噂というのは、かってに独り歩きして、周りはそれを信じて、自分が否定したところで、なくなる訳はないのです。
自分で考えて、本当ににそうなのかという、疑問を抱いて、自分で悩んで答えを出して欲しい。
誰かが言ったからと言って、私もそう思うという考えを放棄することだけは止めて欲しいと痛切に感じる作品です。
7、『わたしは告白ができない』
主人公の女子高生、小夜子が、学校で人気の男子、睦月耀に告白しようとするのですが、いつも誰かに邪魔をされてしまう話です。
人の頼みを断ることが出来ない小夜子は、周囲を皆巻き込んでしまう人気者の睦月耀に恋してしまうのですが、告白に踏み切れず、したためたラブレターは82通にも及んで、渡そうと思い持ち歩いていた82通目のラブレターを紛失してしまうのです。
ラブレター紛失事件の真相を突き止めた結果、睦月から風紀部にスカウトされた小夜子が、なかなか告白する機会もないまま、共に解き明かしていく不幸の手紙、盗まれた思い出、公開ラブレターといった謎の数々。
部活動を通じて、少しずつ距離も縮まったように思えましたが、彼女の告白への道のりは、まだまだ、遠そうです。
ここがポイント
ミステリー要素も味わえる、青春恋愛作品です。
8、『世界は「」で沈んでいく』
学校でいじめられていると、両親に誤解されて、田舎の町に引っ越すことになった中二の凛子の話です。
一人の方が気楽でいいと、学校生活を過ごしていたら、先生に心配され、両親にも心配され、転校することになったのです。
凛子は友達を作るのが苦手であり、一人でいる時間を大事に思い、周りに気を遣わせるのも申し訳ないと思ってしまうタイプだったのです。
しかし、相手には協調性がないと思われたり、壁を作っていると、感じられていたのです。
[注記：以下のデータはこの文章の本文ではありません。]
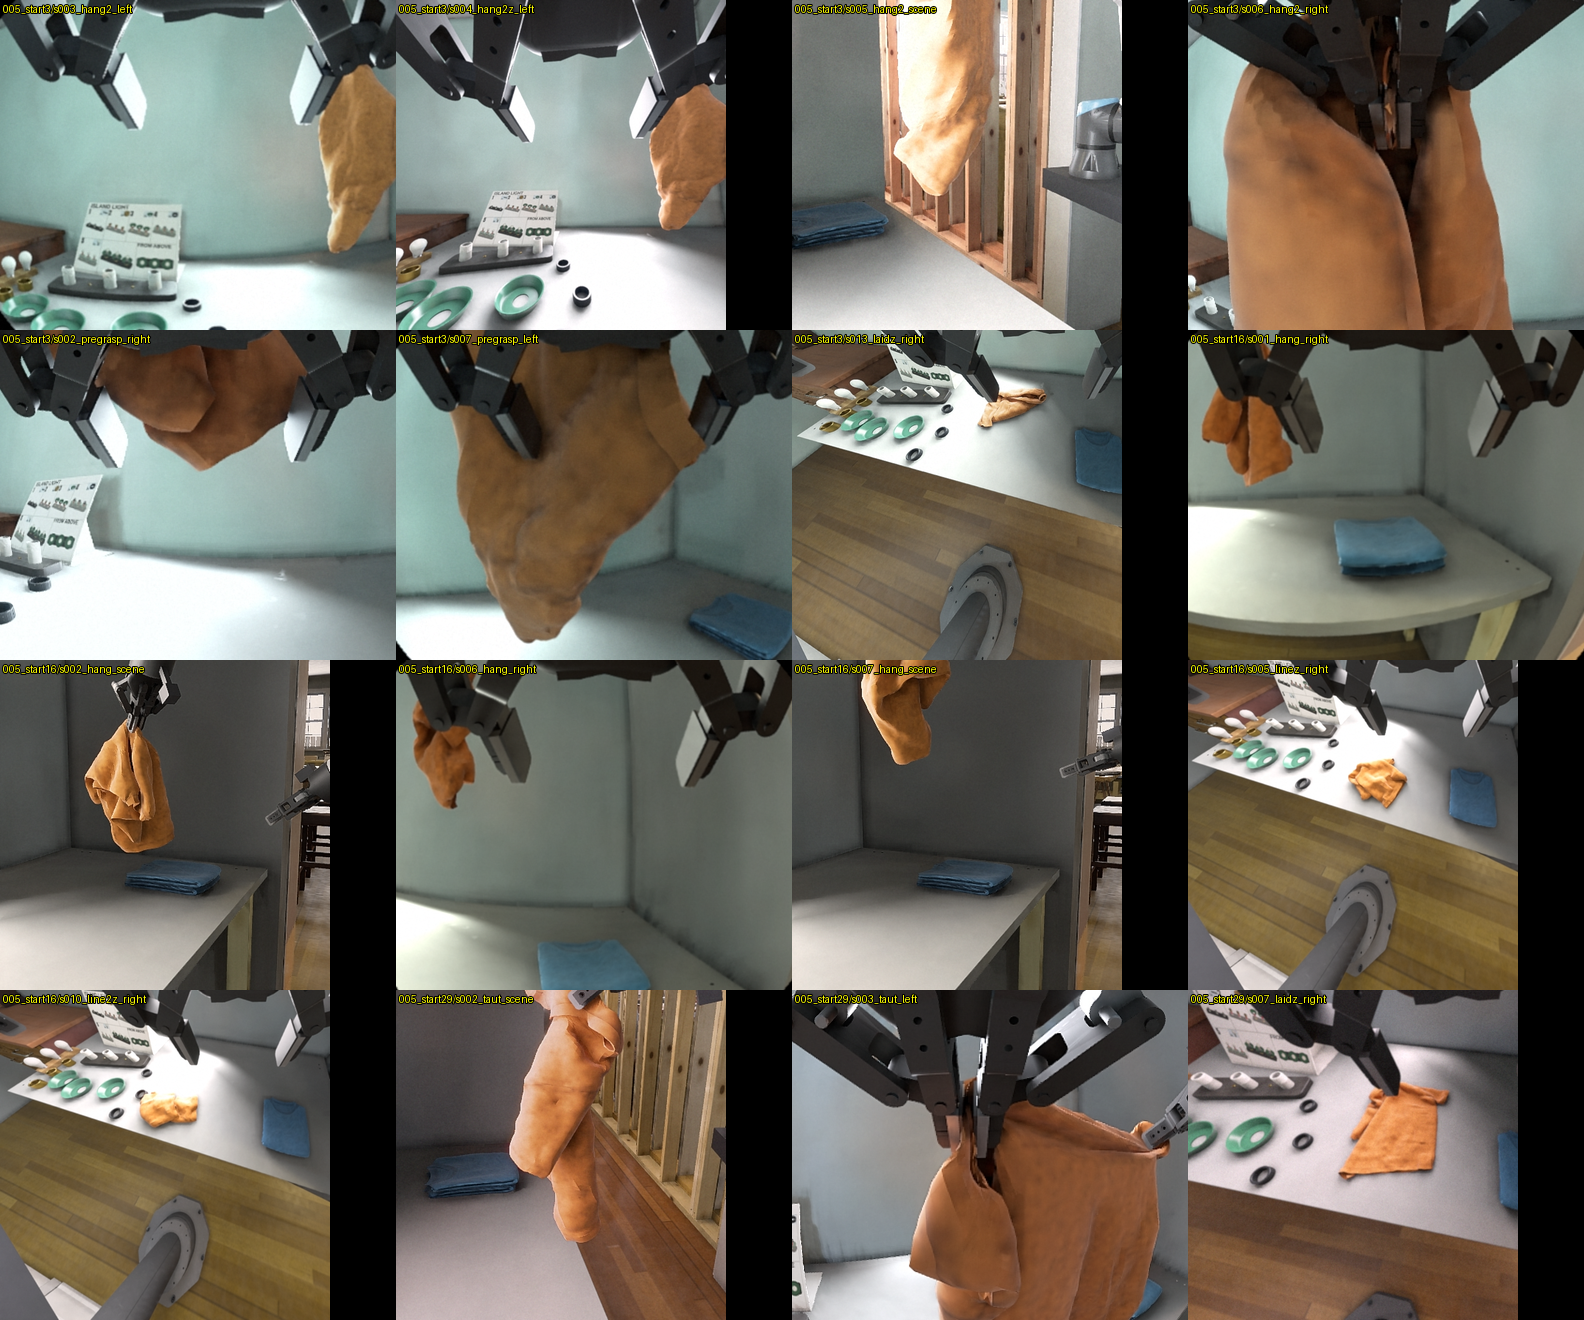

凛子のように自分の気持を伝えるのが苦手で、友達つき合いに気後れしてしまう子は、少なくないのかもしれません。
ここがポイント
人との関り方が苦手で、友達が作れないから、作らないようにしているという苦しさが伝わってくる作品です。
まとめ
櫻いいよ氏の作品のご紹介は、お楽しみいただけましたでしょうか。
まだ読んでいない作品がありましたら、是非、この機会に読んでみてください。
青春真っ只中のあなた、過ぎ去った青春のあなたもきっと、何かを見つけられるかもしれません。